Выиграла ли я эту битву? Проиграла? Убила ли я её? Спасла? Непонятно. Было только одно, чёткое, тактильное ощущение: я сама только что опустилась на какое-то новое, запредельное дно. Ниже уже некуда. Или есть?
***
С той ночи что-то во мне надломилось окончательно. Не сломалось — надломилось. Треснуло. Я словно очнулась от долгого, грязного, дурманящего сна. Моя тайная, химическая война внезапно стала... скучной. Бессмысленной. Я уже несколько недель, как автомат, не подмешивала спирт в инсулин. Баночка с «образцом» стояла в моем тайнике, пылилась. Вся энергия, вся ярость, все холодное планирование, вся эта адреналиновая гонка куда-то ушли, испарились, как спирт на открытом воздухе.
Теперь вся моя воля, все мои силы уходили на то, чтобы просто заглушить саму потребность в этой мести, в этой войне. Водка, которую я когда-то добавляла в её лекарство как инструмент убийства, теперь лилась в меня саму, как единственное доступное противоядие. Противоядие от памяти о той ночи с вареньем. От ненависти, которая вдруг стала утомительной, тяжёлой, как гиря на шее. От самой себя. От этого всепоглощающего чувства пустоты и стыда. Я пила в гараже уже не для того, чтобы стать своей. А для того, чтобы забыть. Чтобы на несколько часов перестать быть Леной — той, которая способна на такое.

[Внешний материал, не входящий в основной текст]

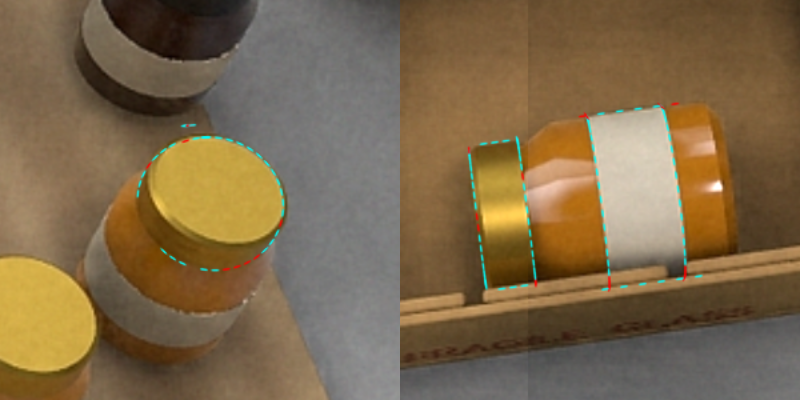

И вот, вернувшись как-то поздно ночью (мать, недавно выписанная из больницы, снова впавшая в своё забытье, уже спала тяжёлым, лекарственным сном), я прошла на кухню, чтобы набрать воды. В полумраке, в той самой луже жёлтого света от уличного фонаря, на столе лежали вещественные доказательства нашей общей болезни, нашей войны. Её шприц, уже использованный, с капелькой засохшей крови на игле. Рядом — пустой, блестящий стеклянный флакон инсулина, отбрасывающий призрачные блики.
Я остановилась и смотрела на них. На эти символы. На орудия преступления, которое, возможно, так и не было совершено до конца. А потом, медленно, как в тягучем, водевильном кошмаре, мои глаза поднялись и встретились с моим собственным отражением в тёмном, грязном, покрытом жирными разводами и мушиными следами кухонном окне.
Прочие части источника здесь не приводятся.